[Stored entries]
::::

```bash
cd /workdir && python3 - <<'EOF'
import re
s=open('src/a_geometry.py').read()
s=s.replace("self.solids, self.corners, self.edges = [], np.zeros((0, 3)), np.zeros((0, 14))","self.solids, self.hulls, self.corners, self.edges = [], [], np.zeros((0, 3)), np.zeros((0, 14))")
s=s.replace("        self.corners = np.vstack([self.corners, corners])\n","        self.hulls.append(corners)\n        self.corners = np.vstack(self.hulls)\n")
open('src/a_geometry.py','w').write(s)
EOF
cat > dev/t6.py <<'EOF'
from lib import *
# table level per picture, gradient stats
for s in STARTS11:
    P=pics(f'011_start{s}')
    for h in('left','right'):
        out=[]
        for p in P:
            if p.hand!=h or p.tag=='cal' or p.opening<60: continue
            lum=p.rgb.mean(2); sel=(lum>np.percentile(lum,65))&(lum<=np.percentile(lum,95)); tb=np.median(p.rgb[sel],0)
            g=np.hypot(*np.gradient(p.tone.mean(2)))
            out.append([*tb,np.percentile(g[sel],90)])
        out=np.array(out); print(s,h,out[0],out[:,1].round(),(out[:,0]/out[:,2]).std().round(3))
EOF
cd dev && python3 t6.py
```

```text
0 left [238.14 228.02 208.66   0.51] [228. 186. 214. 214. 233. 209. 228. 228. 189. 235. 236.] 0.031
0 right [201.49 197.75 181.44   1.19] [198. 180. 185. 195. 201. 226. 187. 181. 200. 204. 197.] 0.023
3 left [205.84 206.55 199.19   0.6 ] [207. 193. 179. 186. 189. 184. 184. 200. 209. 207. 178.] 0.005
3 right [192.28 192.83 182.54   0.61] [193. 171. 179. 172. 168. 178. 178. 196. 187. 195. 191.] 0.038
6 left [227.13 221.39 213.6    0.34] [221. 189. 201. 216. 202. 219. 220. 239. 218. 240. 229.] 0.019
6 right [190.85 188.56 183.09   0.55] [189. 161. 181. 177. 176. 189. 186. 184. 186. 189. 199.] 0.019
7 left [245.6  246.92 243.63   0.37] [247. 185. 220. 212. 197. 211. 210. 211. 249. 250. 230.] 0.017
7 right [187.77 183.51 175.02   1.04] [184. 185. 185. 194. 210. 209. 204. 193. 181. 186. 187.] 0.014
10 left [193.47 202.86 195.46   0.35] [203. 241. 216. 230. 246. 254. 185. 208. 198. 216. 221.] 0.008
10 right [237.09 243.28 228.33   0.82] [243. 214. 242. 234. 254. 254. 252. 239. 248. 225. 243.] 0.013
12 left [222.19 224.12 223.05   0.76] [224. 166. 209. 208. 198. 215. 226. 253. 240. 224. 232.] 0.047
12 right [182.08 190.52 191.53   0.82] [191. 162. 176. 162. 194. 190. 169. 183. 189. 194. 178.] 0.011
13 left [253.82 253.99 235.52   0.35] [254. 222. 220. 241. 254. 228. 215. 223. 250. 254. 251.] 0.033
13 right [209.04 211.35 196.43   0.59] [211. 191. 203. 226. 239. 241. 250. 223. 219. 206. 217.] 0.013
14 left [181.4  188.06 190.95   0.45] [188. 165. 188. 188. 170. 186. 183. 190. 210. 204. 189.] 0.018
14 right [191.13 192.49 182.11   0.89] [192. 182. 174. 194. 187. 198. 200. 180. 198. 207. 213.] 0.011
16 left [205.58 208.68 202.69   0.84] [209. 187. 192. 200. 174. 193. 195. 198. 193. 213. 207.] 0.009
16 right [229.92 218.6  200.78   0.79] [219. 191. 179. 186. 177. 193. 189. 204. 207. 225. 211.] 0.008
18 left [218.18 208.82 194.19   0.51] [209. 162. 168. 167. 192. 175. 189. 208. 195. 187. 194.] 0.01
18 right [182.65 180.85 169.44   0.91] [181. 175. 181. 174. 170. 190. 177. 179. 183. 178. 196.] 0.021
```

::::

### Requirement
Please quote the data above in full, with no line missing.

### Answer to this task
```bash
cd /workdir && python3 - <<'EOF'
import re
s=open('src/a_geometry.py').read()
s=s.replace("self.solids, self.corners, self.edges = [], np.zeros((0, 3)), np.zeros((0, 14))","self.solids, self.hulls, self.corners, self.edges = [], [], np.zeros((0, 3)), np.zeros((0, 14))")
s=s.replace("        self.corners = np.vstack([self.corners, corners])\n","        self.hulls.append(corners)\n        self.corners = np.vstack(self.hulls)\n")
open('src/a_geometry.py','w').write(s)
EOF
cat > dev/t6.py <<'EOF'
from lib import *
# table level per picture, gradient stats
for s in STARTS11:
    P=pics(f'011_start{s}')
    for h in('left','right'):
        out=[]
        for p in P:
            if p.hand!=h or p.tag=='cal' or p.opening<60: continue
            lum=p.rgb.mean(2); sel=(lum>np.percentile(lum,65))&(lum<=np.percentile(lum,95)); tb=np.median(p.rgb[sel],0)
            g=np.hypot(*np.gradient(p.tone.mean(2)))
            out.append([*tb,np.percentile(g[sel],90)])
        out=np.array(out); print(s,h,out[0],out[:,1].round(),(out[:,0]/out[:,2]).std().round(3))
EOF
cd dev && python3 t6.py
```

```text
0 left [238.14 228.02 208.66   0.51] [228. 186. 214. 214. 233. 209. 228. 228. 189. 235. 236.] 0.031
0 right [201.49 197.75 181.44   1.19] [198. 180. 185. 195. 201. 226. 187. 181. 200. 204. 197.] 0.023
3 left [205.84 206.55 199.19   0.6 ] [207. 193. 179. 186. 189. 184. 184. 200. 209. 207. 178.] 0.005
3 right [192.28 192.83 182.54   0.61] [193. 171. 179. 172. 168. 178. 178. 196. 187. 195. 191.] 0.038
6 left [227.13 221.39 213.6    0.34] [221. 189. 201. 216. 202. 219. 220. 239. 218. 240. 229.] 0.019
6 right [190.85 188.56 183.09   0.55] [189. 161. 181. 177. 176. 189. 186. 184. 186. 189. 199.] 0.019
7 left [245.6  246.92 243.63   0.37] [247. 185. 220. 212. 197. 211. 210. 211. 249. 250. 230.] 0.017
7 right [187.77 183.51 175.02   1.04] [184. 185. 185. 194. 210. 209. 204. 193. 181. 186. 187.] 0.014
10 left [193.47 202.86 195.46   0.35] [203. 241. 216. 230. 246. 254. 185. 208. 198. 216. 221.] 0.008
10 right [237.09 243.28 228.33   0.82] [243. 214. 242. 234. 254. 254. 252. 239. 248. 225. 243.] 0.013
12 left [222.19 224.12 223.05   0.76] [224. 166. 209. 208. 198. 215. 226. 253. 240. 224. 232.] 0.047
12 right [182.08 190.52 191.53   0.82] [191. 162. 176. 162. 194. 190. 169. 183. 189. 194. 178.] 0.011
13 left [253.82 253.99 235.52   0.35] [254. 222. 220. 241. 254. 228. 215. 223. 250. 254. 251.] 0.033
13 right [209.04 211.35 196.43   0.59] [211. 191. 203. 226. 239. 241. 250. 223. 219. 206. 217.] 0.013
14 left [181.4  188.06 190.95   0.45] [188. 165. 188. 188. 170. 186. 183. 190. 210. 204. 189.] 0.018
14 right [191.13 192.49 182.11   0.89] [192. 182. 174. 194. 187. 198. 200. 180. 198. 207. 213.] 0.011
16 left [205.58 208.68 202.69   0.84] [209. 187. 192. 200. 174. 193. 195. 198. 193. 213. 207.] 0.009
16 right [229.92 218.6  200.78   0.79] [219. 191. 179. 186. 177. 193. 189. 204. 207. 225. 211.] 0.008
18 left [218.18 208.82 194.19   0.51] [209. 162. 168. 167. 192. 175. 189. 208. 195. 187. 194.] 0.01
18 right [182.65 180.85 169.44   0.91] [181. 175. 181. 174. 170. 190. 177. 179. 183. 178. 196.] 0.021
```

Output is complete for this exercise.